There’s only one of you – make it count
Between the months of July and October each year thousands of people drive hundreds of kilometres to catch a glimpse and photograph one of the most crowded biodiversity hotspots in the world displayed in a kaleidoscope of colour, the daisies of Namaqualand.
Depending on rainfall, almost 4 000 diverse species of plants burst forth and produce a floral carpet in Namaqualand and surrounds that never ceases to amaze visitors from all over the world. Even the locals never tire of witnessing this miraculous phenomenon.
A friend and I recently took a trip up the N7 from Cape Town to experience, for the first time, a walk among the daisies. Alas, this pleasure was to be denied.
During our stay in Namaqualand, the weather was freezing and we even experienced snowfall which the locals told us was extremely uncommon for that time of the year.
In the end, as the sun pushed its way through the clouds, we did manage to get a glimpse of the beauty of the daisies, though not in huge stretches of it. We also saw single flowers here and there, and I captured them in their singular beauty.
I looked at the daisy, its perfect stem and petals, perfect shape and beautiful bright colour, and I thought to myself, “what a perfect symbol of beauty”.
I appreciated the beauty of the daisy on its own. I am sure a botanist would be able to tell us more about the uniqueness of each flower.
This made me think of our uniqueness as individuals. Just as the Namaqua daisy, being one in millions of other daisies, has its own singular beauty, so we too have our own singular, and unique beauty which is displayed in our gifts, talents, personalities and so on.
There are more than 7 billion people in the world. There is only one me. There is only one you. Can you imagine that? There is a paradox in this reality. We are both truly unique and one of more than 7 billion at the same time.
On the one hand it is so amazing, almost breath-taking, to know that there will never be another me or another you.
On the other hand, you and I have a responsibility to live out that uniqueness. We have to give to the world what only we can give.
No-one else before us was able to do that, and no-one after us will be able to do it either. Our time is here and now to be us, and the best of us. Only you can do what you are uniquely qualified for. If we do not give what only we uniquely can give, then our gift to the world will be lost forever.
The author Steve Goodier says it beautifully with these words: “And at the end of my life, the question I never want to be asked is, ‘How come you weren’t more like you? You had such great potential. You were a wholly unique person — unrepeatable and irreplaceable. Why you weren’t more like you?’”

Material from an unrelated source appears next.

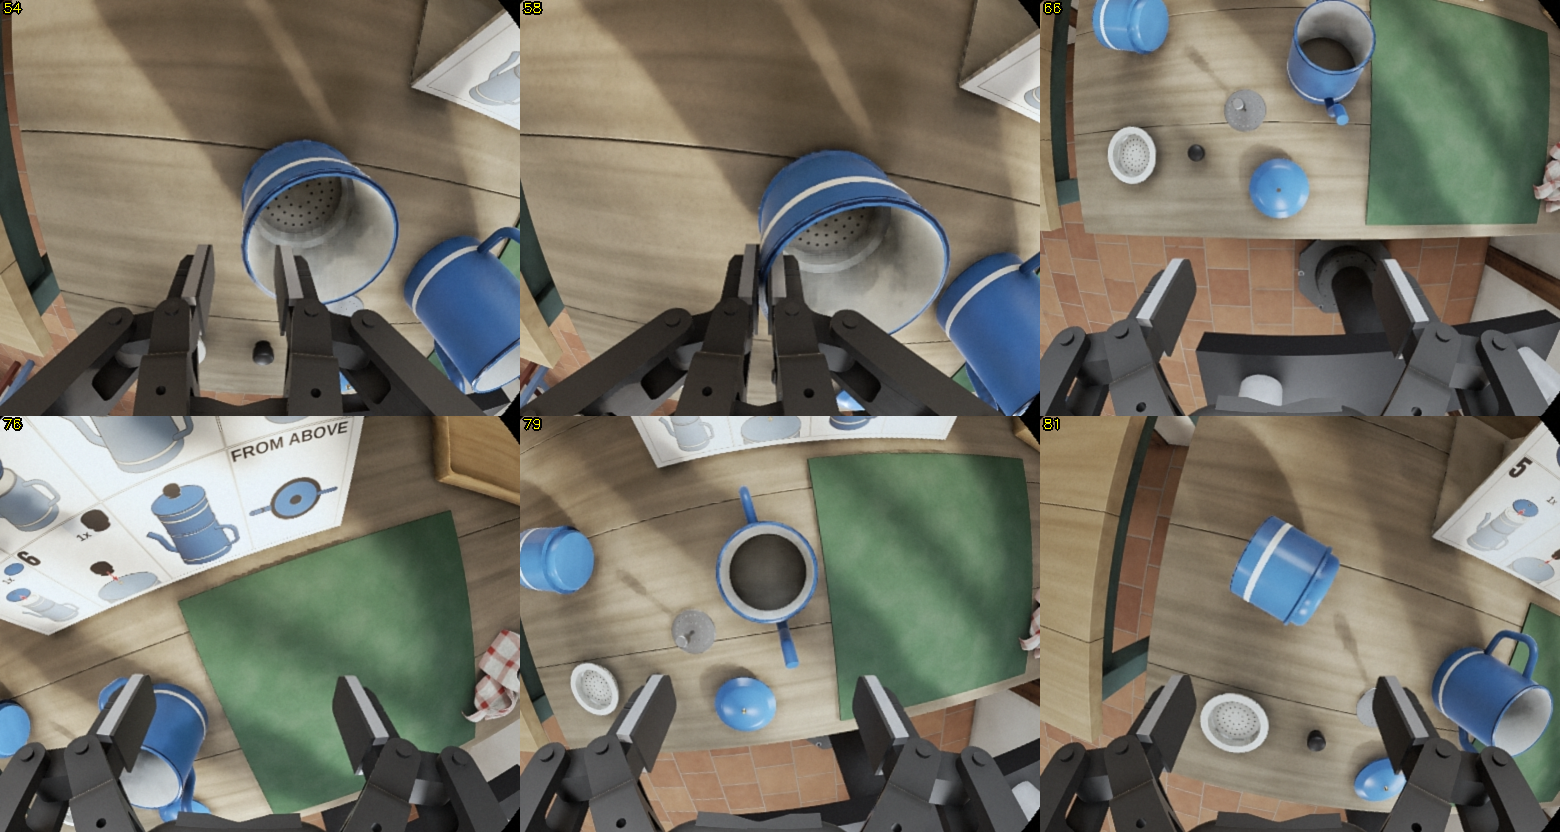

God knows us individually, separately from everyone else. This is hard to believe, but in Jeremiah we read: “Before I formed you in the womb I knew you, and before you were born I consecrated you;” which means we were created and set aside to be and do a special task.
CS Lewis wrote in The Problem of Pain: “Be sure that the ins and outs of your individuality are no mystery to him; and one day they will no longer be a mystery to you…God will look to every soul like its first love because He is its first love. Your place in heaven will seem to be made for you and you alone, because you were made for it—made for it stitch by stitch as a glove is made for a hand.”